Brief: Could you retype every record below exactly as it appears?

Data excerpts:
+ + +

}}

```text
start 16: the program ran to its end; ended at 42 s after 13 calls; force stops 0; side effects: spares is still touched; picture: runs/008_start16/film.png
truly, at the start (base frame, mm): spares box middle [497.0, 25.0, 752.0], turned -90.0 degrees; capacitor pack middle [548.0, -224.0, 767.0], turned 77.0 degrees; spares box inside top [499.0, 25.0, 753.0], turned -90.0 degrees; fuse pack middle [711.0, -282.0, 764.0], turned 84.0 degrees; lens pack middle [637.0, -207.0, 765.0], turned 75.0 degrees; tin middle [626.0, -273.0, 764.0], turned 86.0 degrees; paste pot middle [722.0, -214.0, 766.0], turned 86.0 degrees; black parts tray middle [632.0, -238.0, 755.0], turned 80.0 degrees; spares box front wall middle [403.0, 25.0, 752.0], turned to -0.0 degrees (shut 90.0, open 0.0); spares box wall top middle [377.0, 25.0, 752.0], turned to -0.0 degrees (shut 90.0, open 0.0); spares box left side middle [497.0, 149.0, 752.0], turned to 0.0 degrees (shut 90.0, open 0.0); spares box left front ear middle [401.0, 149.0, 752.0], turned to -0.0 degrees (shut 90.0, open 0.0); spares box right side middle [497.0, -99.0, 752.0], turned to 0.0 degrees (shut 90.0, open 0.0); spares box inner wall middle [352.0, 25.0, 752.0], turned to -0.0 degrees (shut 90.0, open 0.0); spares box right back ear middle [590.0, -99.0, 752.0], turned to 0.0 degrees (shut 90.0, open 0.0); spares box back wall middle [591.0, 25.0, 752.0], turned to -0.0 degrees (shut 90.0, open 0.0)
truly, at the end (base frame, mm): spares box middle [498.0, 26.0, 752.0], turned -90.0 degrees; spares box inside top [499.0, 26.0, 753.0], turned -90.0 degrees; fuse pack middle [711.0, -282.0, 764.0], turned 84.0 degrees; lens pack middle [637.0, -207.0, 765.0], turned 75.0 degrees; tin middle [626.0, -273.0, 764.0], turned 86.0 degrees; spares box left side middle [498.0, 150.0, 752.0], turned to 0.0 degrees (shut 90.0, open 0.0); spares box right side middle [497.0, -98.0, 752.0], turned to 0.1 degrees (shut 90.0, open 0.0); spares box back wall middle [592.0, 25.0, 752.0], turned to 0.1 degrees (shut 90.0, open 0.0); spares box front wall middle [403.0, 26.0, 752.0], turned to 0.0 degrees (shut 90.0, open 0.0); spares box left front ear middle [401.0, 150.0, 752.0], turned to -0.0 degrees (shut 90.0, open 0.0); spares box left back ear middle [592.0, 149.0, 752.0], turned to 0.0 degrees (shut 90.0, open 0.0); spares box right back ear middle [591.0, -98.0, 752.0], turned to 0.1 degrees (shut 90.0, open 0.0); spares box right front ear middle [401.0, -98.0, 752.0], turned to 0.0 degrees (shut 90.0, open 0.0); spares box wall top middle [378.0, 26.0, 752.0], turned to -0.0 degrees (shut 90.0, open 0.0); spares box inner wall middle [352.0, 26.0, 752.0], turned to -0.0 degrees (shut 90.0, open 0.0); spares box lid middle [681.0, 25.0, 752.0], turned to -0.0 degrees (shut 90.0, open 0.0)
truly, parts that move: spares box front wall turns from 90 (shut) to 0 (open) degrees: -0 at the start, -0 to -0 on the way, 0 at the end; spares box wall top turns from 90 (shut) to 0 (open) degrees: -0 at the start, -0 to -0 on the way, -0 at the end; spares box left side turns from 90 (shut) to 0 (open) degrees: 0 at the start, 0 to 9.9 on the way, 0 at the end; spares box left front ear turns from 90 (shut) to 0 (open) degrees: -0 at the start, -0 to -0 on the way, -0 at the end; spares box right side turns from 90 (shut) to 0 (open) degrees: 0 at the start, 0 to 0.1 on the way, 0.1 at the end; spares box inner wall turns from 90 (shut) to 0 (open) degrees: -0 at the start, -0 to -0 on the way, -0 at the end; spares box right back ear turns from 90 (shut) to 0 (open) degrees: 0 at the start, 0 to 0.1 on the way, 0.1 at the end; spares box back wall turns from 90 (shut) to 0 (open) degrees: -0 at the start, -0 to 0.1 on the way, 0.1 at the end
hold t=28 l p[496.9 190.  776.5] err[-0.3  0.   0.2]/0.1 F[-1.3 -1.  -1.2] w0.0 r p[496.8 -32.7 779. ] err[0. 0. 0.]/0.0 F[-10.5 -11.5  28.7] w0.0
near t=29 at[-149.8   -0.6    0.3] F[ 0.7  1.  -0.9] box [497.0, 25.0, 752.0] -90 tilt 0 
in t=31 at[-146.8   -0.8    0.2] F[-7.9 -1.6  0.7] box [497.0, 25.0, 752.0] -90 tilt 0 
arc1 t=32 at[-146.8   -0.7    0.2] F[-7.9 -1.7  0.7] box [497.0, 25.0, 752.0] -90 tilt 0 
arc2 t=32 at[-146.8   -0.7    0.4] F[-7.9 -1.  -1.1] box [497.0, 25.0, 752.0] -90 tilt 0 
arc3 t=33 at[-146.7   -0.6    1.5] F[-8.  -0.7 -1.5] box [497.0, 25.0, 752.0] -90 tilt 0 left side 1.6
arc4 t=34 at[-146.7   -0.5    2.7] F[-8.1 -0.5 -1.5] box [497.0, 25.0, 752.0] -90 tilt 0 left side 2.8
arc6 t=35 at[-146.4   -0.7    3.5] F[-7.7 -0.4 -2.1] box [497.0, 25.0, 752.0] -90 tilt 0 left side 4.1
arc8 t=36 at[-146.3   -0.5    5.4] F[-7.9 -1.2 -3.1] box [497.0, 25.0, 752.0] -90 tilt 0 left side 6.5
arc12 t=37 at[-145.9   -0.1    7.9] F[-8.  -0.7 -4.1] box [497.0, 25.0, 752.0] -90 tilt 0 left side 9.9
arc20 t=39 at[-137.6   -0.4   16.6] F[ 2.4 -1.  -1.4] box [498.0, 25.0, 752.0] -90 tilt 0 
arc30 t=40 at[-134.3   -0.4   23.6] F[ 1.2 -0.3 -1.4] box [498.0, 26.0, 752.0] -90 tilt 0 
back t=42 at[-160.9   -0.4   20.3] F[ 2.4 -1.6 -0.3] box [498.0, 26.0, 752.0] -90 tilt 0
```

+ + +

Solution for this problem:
}}

```text
start 16: the program ran to its end; ended at 42 s after 13 calls; force stops 0; side effects: spares is still touched; picture: runs/008_start16/film.png
truly, at the start (base frame, mm): spares box middle [497.0, 25.0, 752.0], turned -90.0 degrees; capacitor pack middle [548.0, -224.0, 767.0], turned 77.0 degrees; spares box inside top [499.0, 25.0, 753.0], turned -90.0 degrees; fuse pack middle [711.0, -282.0, 764.0], turned 84.0 degrees; lens pack middle [637.0, -207.0, 765.0], turned 75.0 degrees; tin middle [626.0, -273.0, 764.0], turned 86.0 degrees; paste pot middle [722.0, -214.0, 766.0], turned 86.0 degrees; black parts tray middle [632.0, -238.0, 755.0], turned 80.0 degrees; spares box front wall middle [403.0, 25.0, 752.0], turned to -0.0 degrees (shut 90.0, open 0.0); spares box wall top middle [377.0, 25.0, 752.0], turned to -0.0 degrees (shut 90.0, open 0.0); spares box left side middle [497.0, 149.0, 752.0], turned to 0.0 degrees (shut 90.0, open 0.0); spares box left front ear middle [401.0, 149.0, 752.0], turned to -0.0 degrees (shut 90.0, open 0.0); spares box right side middle [497.0, -99.0, 752.0], turned to 0.0 degrees (shut 90.0, open 0.0); spares box inner wall middle [352.0, 25.0, 752.0], turned to -0.0 degrees (shut 90.0, open 0.0); spares box right back ear middle [590.0, -99.0, 752.0], turned to 0.0 degrees (shut 90.0, open 0.0); spares box back wall middle [591.0, 25.0, 752.0], turned to -0.0 degrees (shut 90.0, open 0.0)
truly, at the end (base frame, mm): spares box middle [498.0, 26.0, 752.0], turned -90.0 degrees; spares box inside top [499.0, 26.0, 753.0], turned -90.0 degrees; fuse pack middle [711.0, -282.0, 764.0], turned 84.0 degrees; lens pack middle [637.0, -207.0, 765.0], turned 75.0 degrees; tin middle [626.0, -273.0, 764.0], turned 86.0 degrees; spares box left side middle [498.0, 150.0, 752.0], turned to 0.0 degrees (shut 90.0, open 0.0); spares box right side middle [497.0, -98.0, 752.0], turned to 0.1 degrees (shut 90.0, open 0.0); spares box back wall middle [592.0, 25.0, 752.0], turned to 0.1 degrees (shut 90.0, open 0.0); spares box front wall middle [403.0, 26.0, 752.0], turned to 0.0 degrees (shut 90.0, open 0.0); spares box left front ear middle [401.0, 150.0, 752.0], turned to -0.0 degrees (shut 90.0, open 0.0); spares box left back ear middle [592.0, 149.0, 752.0], turned to 0.0 degrees (shut 90.0, open 0.0); spares box right back ear middle [591.0, -98.0, 752.0], turned to 0.1 degrees (shut 90.0, open 0.0); spares box right front ear middle [401.0, -98.0, 752.0], turned to 0.0 degrees (shut 90.0, open 0.0); spares box wall top middle [378.0, 26.0, 752.0], turned to -0.0 degrees (shut 90.0, open 0.0); spares box inner wall middle [352.0, 26.0, 752.0], turned to -0.0 degrees (shut 90.0, open 0.0); spares box lid middle [681.0, 25.0, 752.0], turned to -0.0 degrees (shut 90.0, open 0.0)
truly, parts that move: spares box front wall turns from 90 (shut) to 0 (open) degrees: -0 at the start, -0 to -0 on the way, 0 at the end; spares box wall top turns from 90 (shut) to 0 (open) degrees: -0 at the start, -0 to -0 on the way, -0 at the end; spares box left side turns from 90 (shut) to 0 (open) degrees: 0 at the start, 0 to 9.9 on the way, 0 at the end; spares box left front ear turns from 90 (shut) to 0 (open) degrees: -0 at the start, -0 to -0 on the way, -0 at the end; spares box right side turns from 90 (shut) to 0 (open) degrees: 0 at the start, 0 to 0.1 on the way, 0.1 at the end; spares box inner wall turns from 90 (shut) to 0 (open) degrees: -0 at the start, -0 to -0 on the way, -0 at the end; spares box right back ear turns from 90 (shut) to 0 (open) degrees: 0 at the start, 0 to 0.1 on the way, 0.1 at the end; spares box back wall turns from 90 (shut) to 0 (open) degrees: -0 at the start, -0 to 0.1 on the way, 0.1 at the end
hold t=28 l p[496.9 190.  776.5] err[-0.3  0.   0.2]/0.1 F[-1.3 -1.  -1.2] w0.0 r p[496.8 -32.7 779. ] err[0. 0. 0.]/0.0 F[-10.5 -11.5  28.7] w0.0
near t=29 at[-149.8   -0.6    0.3] F[ 0.7  1.  -0.9] box [497.0, 25.0, 752.0] -90 tilt 0 
in t=31 at[-146.8   -0.8    0.2] F[-7.9 -1.6  0.7] box [497.0, 25.0, 752.0] -90 tilt 0 
arc1 t=32 at[-146.8   -0.7    0.2] F[-7.9 -1.7  0.7] box [497.0, 25.0, 752.0] -90 tilt 0 
arc2 t=32 at[-146.8   -0.7    0.4] F[-7.9 -1.  -1.1] box [497.0, 25.0, 752.0] -90 tilt 0 
arc3 t=33 at[-146.7   -0.6    1.5] F[-8.  -0.7 -1.5] box [497.0, 25.0, 752.0] -90 tilt 0 left side 1.6
arc4 t=34 at[-146.7   -0.5    2.7] F[-8.1 -0.5 -1.5] box [497.0, 25.0, 752.0] -90 tilt 0 left side 2.8
arc6 t=35 at[-146.4   -0.7    3.5] F[-7.7 -0.4 -2.1] box [497.0, 25.0, 752.0] -90 tilt 0 left side 4.1
arc8 t=36 at[-146.3   -0.5    5.4] F[-7.9 -1.2 -3.1] box [497.0, 25.0, 752.0] -90 tilt 0 left side 6.5
arc12 t=37 at[-145.9   -0.1    7.9] F[-8.  -0.7 -4.1] box [497.0, 25.0, 752.0] -90 tilt 0 left side 9.9
arc20 t=39 at[-137.6   -0.4   16.6] F[ 2.4 -1.  -1.4] box [498.0, 25.0, 752.0] -90 tilt 0 
arc30 t=40 at[-134.3   -0.4   23.6] F[ 1.2 -0.3 -1.4] box [498.0, 26.0, 752.0] -90 tilt 0 
back t=42 at[-160.9   -0.4   20.3] F[ 2.4 -1.6 -0.3] box [498.0, 26.0, 752.0] -90 tilt 0
```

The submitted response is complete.